Вань-Цзы покачал головой:

— Вы жалуетесь на своё положение здесь, а мне вот думается, что здесь вы в гораздо большей безопасности, чем ваш сын и его жена в Маньчжурии!

— Да что же это значит? — вскричал в отчаянии Кочеров. — Совсем несуразное выходит! Взбесились, что ли, ваши китайцы? Ну, Харбин ещё туда-сюда; это — ваш город. А Благовещенск? Разве посмеют они косо посмотреть на русские владения?

— Тонущий, Чтобы спасти свою жизнь, готов схватиться за раскалённое железо, заметил китаец. — Теперь всё возможно. Такое настало время, когда исполняется даже неисполнимое.

— Ай-ай! Да ведь это же может очень плохо кончиться для ваших земляков, Вань-Цзы... Ведь вы ещё так недавно оказались бессильны перед маленькой Японией. Что же вы будете делать, когда на вас ополчится вся Европа? Вас разнесут...
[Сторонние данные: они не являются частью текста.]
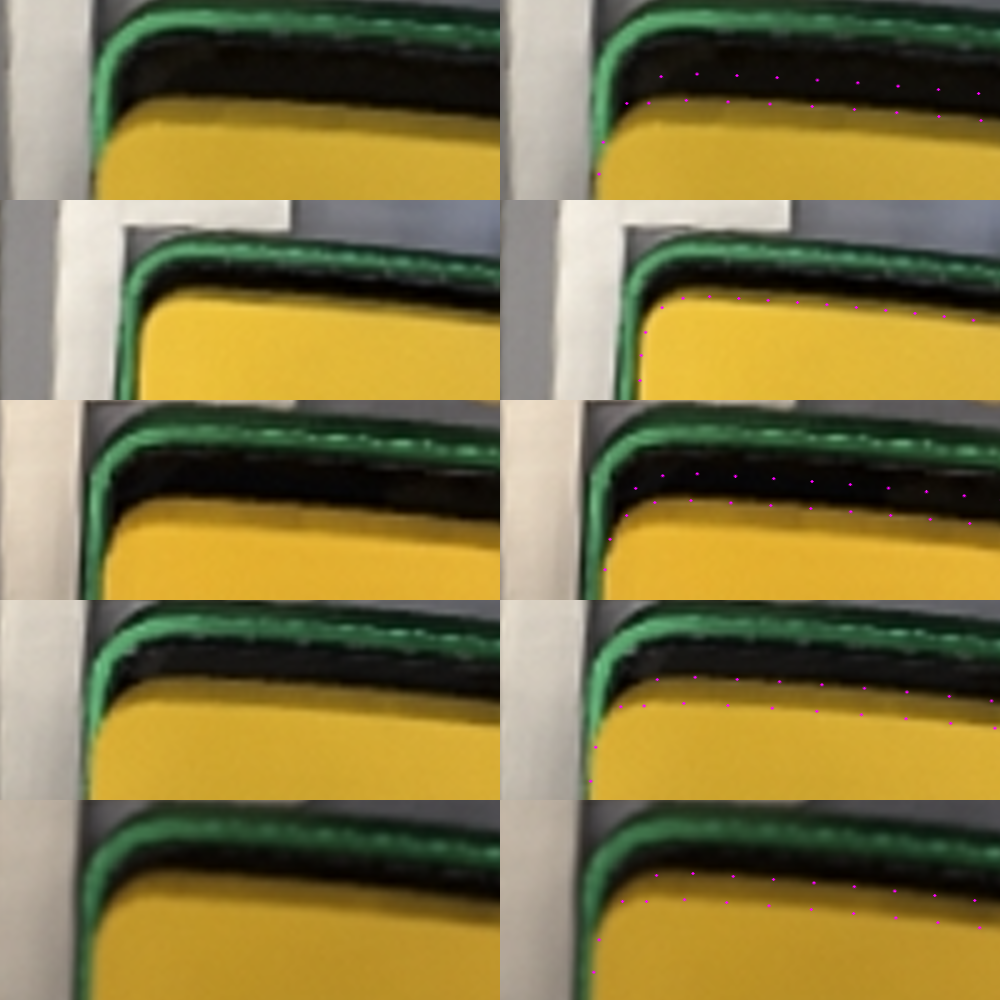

— Наши правители боятся только русских, остальные не страшат никого в Китае, и управиться с ними будет совершенно пустым делом...

— Не думаю... Эх, на старости лет в такую передрягу мы со старухой попали!.. Никому не приведи Бог! И ушли бы, было ещё время, да вот Лена... Дочка, дочка! Грех тебе так стариков обижать!

— Я уже сказал вам, добрый батюшка, что Елена вернётся к вам! — горячо воскликнул китаец. — Я верпу её, хотя бы для того пришлось мне пожертвовать еврей жизнью. Бойтесь не за неё, а за невестку нашу... Она может пережить больше опасностей, чем вы и Лена...

Старику не хотелось верить, чтобы китайцы осмелились напасть на Благовещенск. Но Вань-Цзы говорил с полным убеждением. И Василий Иванович понял, что молодому китайцу известно значительно более, чем он говорит.